The formula we used is: REVENUE GENERATED X TOFU CONVERSION RATE over SALES CYCLE LENGTH.
Action item: As a marketing leader, it’s essential that you calculate and remain aware of the weighted revenue contribution for each ToFu metric (leads, MQLs, SQLs, etc.).
This way, you’ll always have the information to hand when explaining the predicted business impact of every part of the funnel.
Step #2 – Measure ToFu weighted conversion rates more accurately by accounting for velocity
The first tip was the big jump, and hopefully, you’ve made it through in one piece!
Next, we’re focusing on the much easier task of improving the accuracy of your prediction.
In the previous step, we explained why it was so crucial to account for the average sales cycle when using ToFu metrics.
When you’re using any platform that measures your marketing activities—like Google Analytics, for example—it’s essential to allow for a timeframe that is greater than your sales cycle, or at least greater than the remaining part of the funnel.
For example, if your sales cycle is nine months long and you want to measure the conversion rates of leads to closed-won, you need to make sure the dates you select span at least nine months.
Action item: Always measure your ToFu to revenue conversion rates over a timespan that is longer than your sales cycle. That way, you can rest assured that the measurement accounts for the time it takes for your actions to generate sales.
Step #3 – Monitor each marketing channel and compare it with your chosen weighted conversion rate
We mentioned that the weighted conversion rate to revenue for one MQL was $10K, 4 months from now.
We can now calculate the same MQL to revenue conversion rate per channel.
You don’t have to calculate this on an ongoing basis. Instead, you can run it every once in a while. This way, you can gather valuable information that will keep you informed as a truly data-driven marketing leader.

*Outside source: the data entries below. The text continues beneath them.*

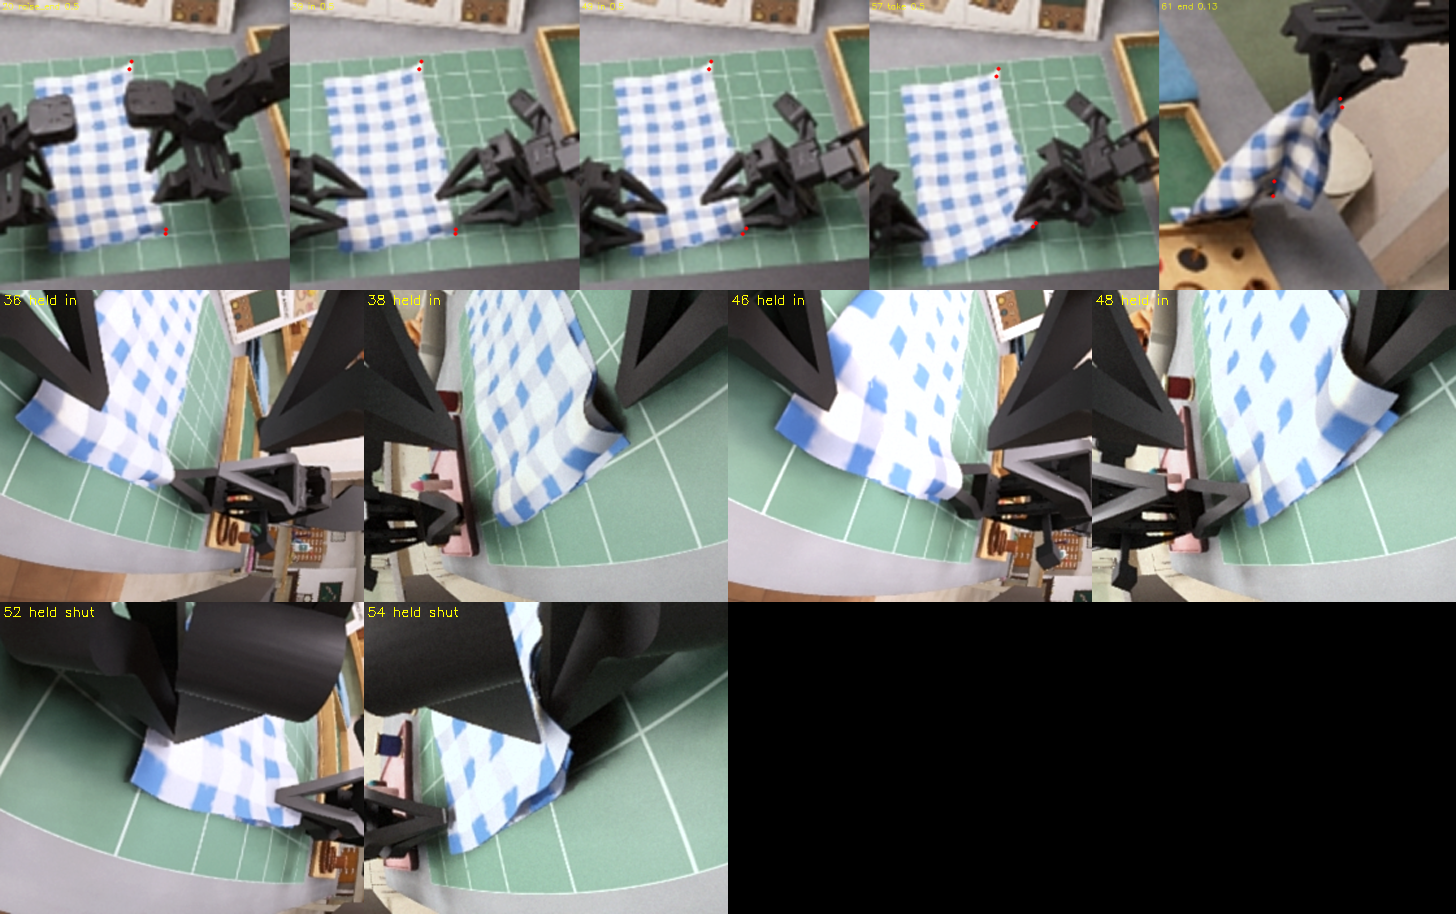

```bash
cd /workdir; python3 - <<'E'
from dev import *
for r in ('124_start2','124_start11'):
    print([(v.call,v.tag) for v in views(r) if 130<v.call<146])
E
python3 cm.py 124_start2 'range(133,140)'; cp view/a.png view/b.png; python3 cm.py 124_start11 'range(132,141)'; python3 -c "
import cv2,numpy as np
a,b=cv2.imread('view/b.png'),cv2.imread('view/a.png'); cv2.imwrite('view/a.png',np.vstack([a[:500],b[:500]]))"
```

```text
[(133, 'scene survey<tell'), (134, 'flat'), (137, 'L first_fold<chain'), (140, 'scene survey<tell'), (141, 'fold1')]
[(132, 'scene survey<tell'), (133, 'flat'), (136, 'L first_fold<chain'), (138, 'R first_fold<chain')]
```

When other departments come asking about Google Ads contribution to revenue, pull up the weighted conversion rate to revenue. You’ll quickly gain a reputation as not only an informed, data-driven marketer, but a savvy, revenue-driven one as well.
Action item: Make a table listing all of your marketing channels. Then, calculate the conversion rate to revenue for each one, according to your chosen ToFu metric.
Bonus step – Utilize machine learning to calculate a deeper weighted revenue contribution
Besides the sales cycle, there are many other variables to factor in when calculating your weighted conversion rate to revenue.
At InfiniGrow, we’ve built a machine learning engine that takes these numerous variables into account.
A few examples of the variables our platform factors in are:
- Funnel transition velocities
- Channel costs
- Channel effectiveness in terms of the volume of each funnel step (number of leads, MQLs, customers, etc.)
- Mixes between different variables (for example, velocity X cost)
Action item: Book a demo! We’d be delighted to show you how our customers use ToFu optimization in their planning for 2022.
To sum up…
Proxy metrics and weighted conversion rates are not as easy to understand as commonly thought. This is why many marketers were quick to announce the death of part or all of the funnel.
However, it is crucial that marketers reconsider this stance and start analyzing the marketing funnel in relation to revenue. That’s the only way we can avoid turning MQLs into vanity metrics that lazy marketers boast about at cocktail parties.
In this article, we’ve shared three impactful steps you can take to bring ToFu metrics closer to revenue. These were:
- Calculating the weighted revenue conversion rate for each of your ToFu metrics.
- Adding velocity to measure your conversion rates more accurately.
- Improving your marketing planning by calculating the weighted revenue conversion rate per channel.
Having a deeper understanding of the road from ToFu metric to revenue can make you a smarter B2B marketer who can justify her activities to management and other departments more clearly.